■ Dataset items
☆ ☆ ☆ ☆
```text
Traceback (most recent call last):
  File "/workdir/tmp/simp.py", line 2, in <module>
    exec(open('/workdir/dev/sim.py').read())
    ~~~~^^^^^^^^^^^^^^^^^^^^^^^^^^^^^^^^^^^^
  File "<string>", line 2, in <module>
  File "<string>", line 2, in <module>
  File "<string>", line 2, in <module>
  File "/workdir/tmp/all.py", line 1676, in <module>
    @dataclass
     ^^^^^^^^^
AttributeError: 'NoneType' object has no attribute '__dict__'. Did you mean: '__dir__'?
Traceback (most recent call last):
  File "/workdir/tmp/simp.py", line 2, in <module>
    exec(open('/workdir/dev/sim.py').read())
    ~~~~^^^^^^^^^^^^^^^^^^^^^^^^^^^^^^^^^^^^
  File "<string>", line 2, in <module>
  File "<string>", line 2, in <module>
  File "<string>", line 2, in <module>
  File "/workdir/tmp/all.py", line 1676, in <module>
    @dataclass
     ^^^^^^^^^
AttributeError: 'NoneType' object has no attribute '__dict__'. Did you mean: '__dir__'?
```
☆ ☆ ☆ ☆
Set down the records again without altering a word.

```text
Traceback (most recent call last):
  File "/workdir/tmp/simp.py", line 2, in <module>
    exec(open('/workdir/dev/sim.py').read())
    ~~~~^^^^^^^^^^^^^^^^^^^^^^^^^^^^^^^^^^^^
  File "<string>", line 2, in <module>
  File "<string>", line 2, in <module>
  File "<string>", line 2, in <module>
  File "/workdir/tmp/all.py", line 1676, in <module>
    @dataclass
     ^^^^^^^^^
AttributeError: 'NoneType' object has no attribute '__dict__'. Did you mean: '__dir__'?
Traceback (most recent call last):
  File "/workdir/tmp/simp.py", line 2, in <module>
    exec(open('/workdir/dev/sim.py').read())
    ~~~~^^^^^^^^^^^^^^^^^^^^^^^^^^^^^^^^^^^^
  File "<string>", line 2, in <module>
  File "<string>", line 2, in <module>
  File "<string>", line 2, in <module>
  File "/workdir/tmp/all.py", line 1676, in <module>
    @dataclass
     ^^^^^^^^^
AttributeError: 'NoneType' object has no attribute '__dict__'. Did you mean: '__dir__'?
```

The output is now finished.